Michael Dunn remains in legal limbo awaiting his freedom.
In March, the Kentucky Supreme Court ruled that Dunn, 46, of Jeffersonville, could not stand trial on five counts of sodomy of which he had previously been convicted.

At a status hearing in the case Tuesday, Montgomery County Circuit Judge Beth Maze she can’t release Dunn because she does not have legal jurisdiction over his case.

Maze told Dunn that the Supreme Court’s ruling sends the case back to the Court of Appeals, which must then remand it back to circuit court.
Dunn asked that he instead be released on bond in the meantime since he can’t be retried on the charges. Maze told him she can’t because of the jurisdictional issue.

Dunn is currently being held at the Montgomery County Regional Jail on a $100,000 bond.

Assistant Commonwealth Attorney Autumn Dmytrewycz advised Dunn that he could have his lawyer bring up the issue with the Appeals Court in the interim.

He was then returned to the jail with another status hearing scheduled for June 10.

Dunn was convicted in 2010 of five counts of first-degree sodomy involving a 14-year-old boy and sentenced to 50 years in prison. He was acquitted of two charges.

However, during the trial the jury instructions on all seven counts contained identical language.

Dunn made issue of this during subsequent appeals.

Maze ordered a retrial on all seven counts, even the two of which Dunn had been acquitted by the jury. Dunn then pursued the case to the Court of Appeals, which ruled that he could not be retried on the two counts of which he had not been convicted.

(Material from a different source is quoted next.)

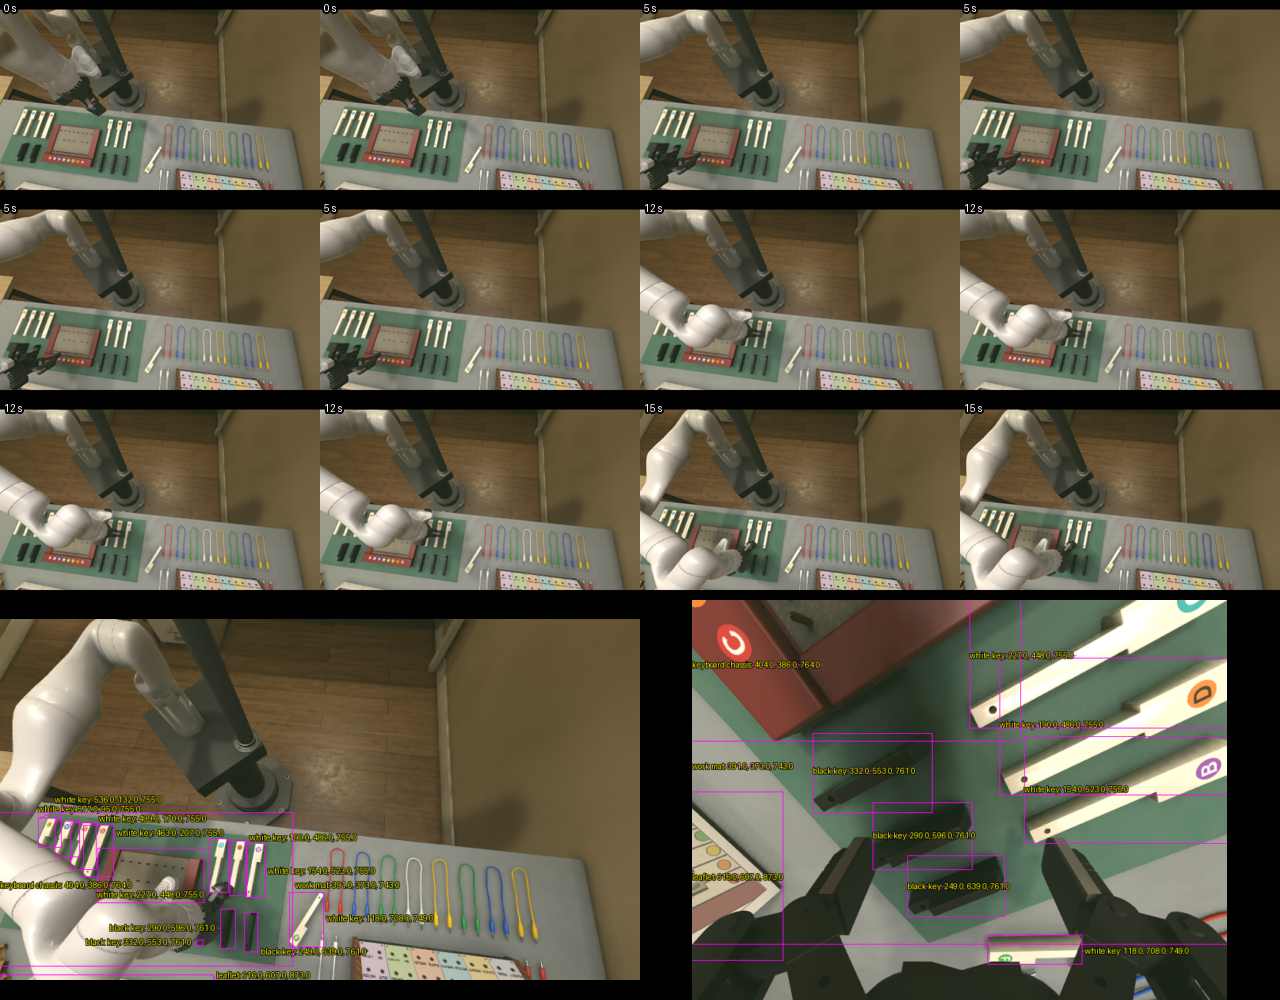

Dunn then appealed to the Supreme Court.

Dunn claimed that because he was acquitted on two of the seven identically worded counts, he may not be retried on the five that remain because you cannot distinguish between them.

In an opinion published March 17, the court ruled that to try Dunn again on the sodomy charges would violate his double-jeopardy right against successive prosecution.

A criminal defendant cannot be tried twice for the same alleged crime.